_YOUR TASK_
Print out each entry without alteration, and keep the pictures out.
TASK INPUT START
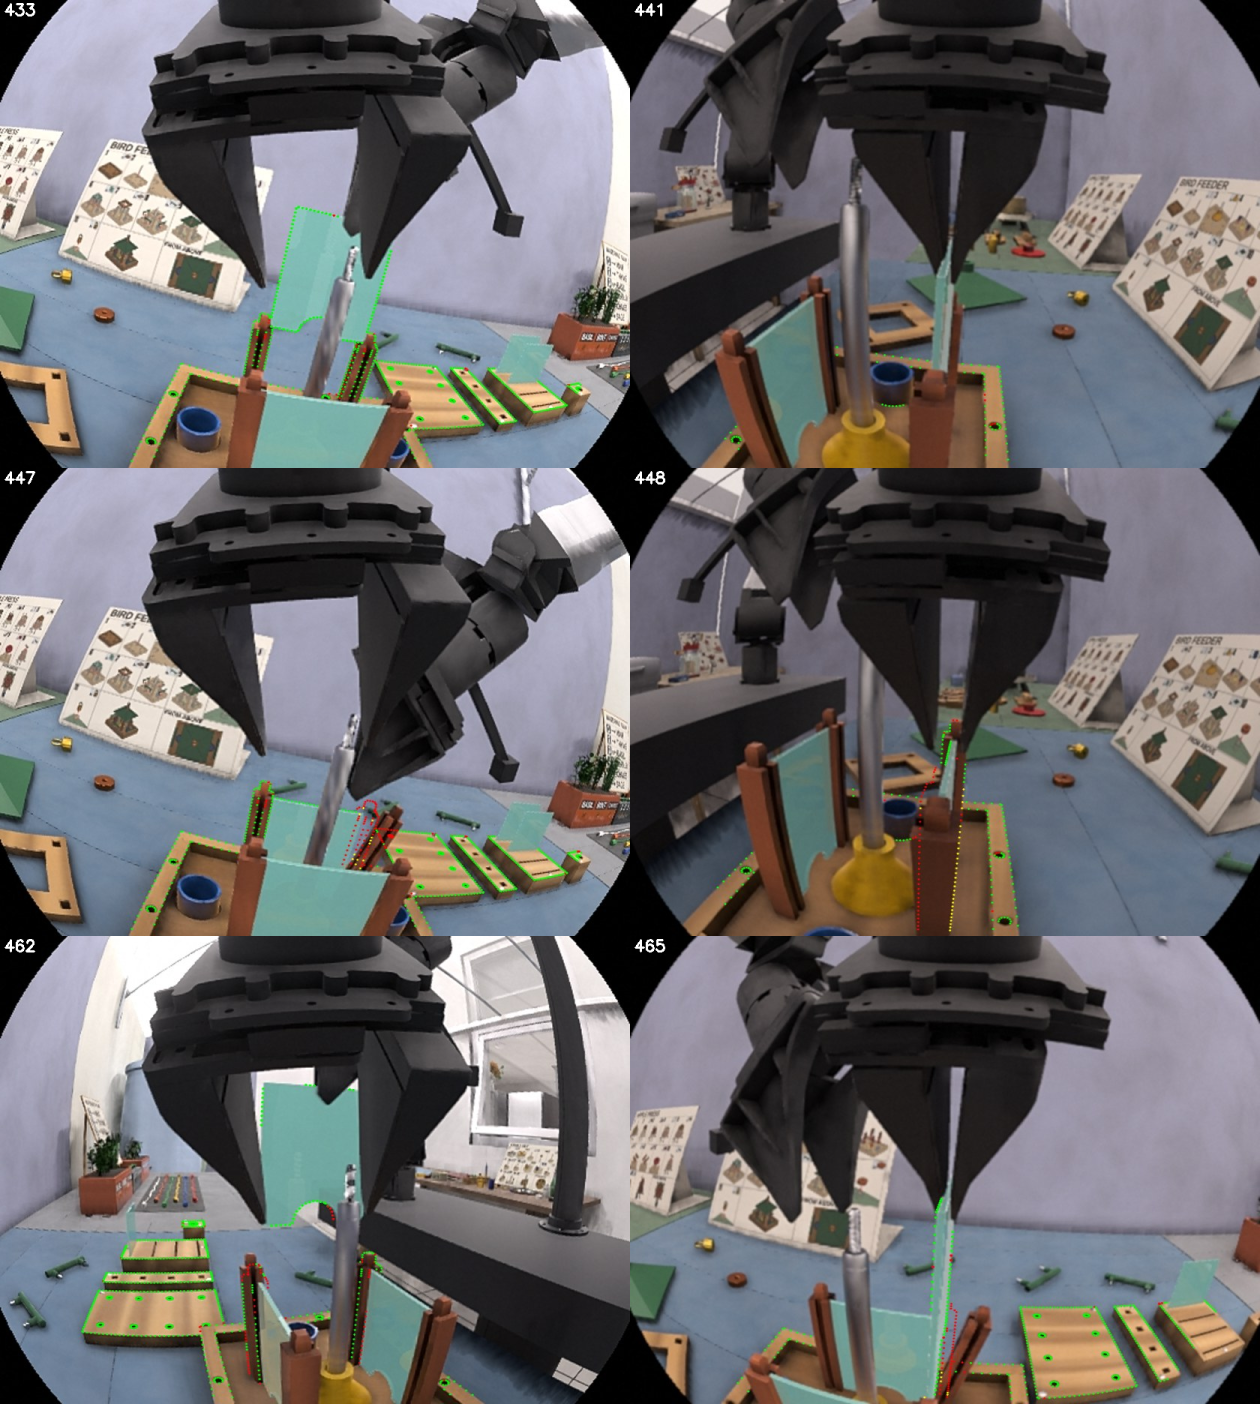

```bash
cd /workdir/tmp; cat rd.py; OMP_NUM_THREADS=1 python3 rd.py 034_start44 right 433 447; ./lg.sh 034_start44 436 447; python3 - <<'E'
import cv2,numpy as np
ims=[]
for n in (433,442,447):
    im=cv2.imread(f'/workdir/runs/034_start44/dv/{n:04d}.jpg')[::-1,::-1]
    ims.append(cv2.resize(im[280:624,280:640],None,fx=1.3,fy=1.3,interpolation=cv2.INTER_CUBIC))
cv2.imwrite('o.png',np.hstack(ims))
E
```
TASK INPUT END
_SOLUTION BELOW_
```bash
cd /workdir/tmp; cat rd.py; OMP_NUM_THREADS=1 python3 rd.py 034_start44 right 433 447; ./lg.sh 034_start44 436 447; python3 - <<'E'
import cv2,numpy as np
ims=[]
for n in (433,442,447):
    im=cv2.imread(f'/workdir/runs/034_start44/dv/{n:04d}.jpg')[::-1,::-1]
    ims.append(cv2.resize(im[280:624,280:640],None,fx=1.3,fy=1.3,interpolation=cv2.INTER_CUBIC))
cv2.imwrite('o.png',np.hstack(ims))
E
```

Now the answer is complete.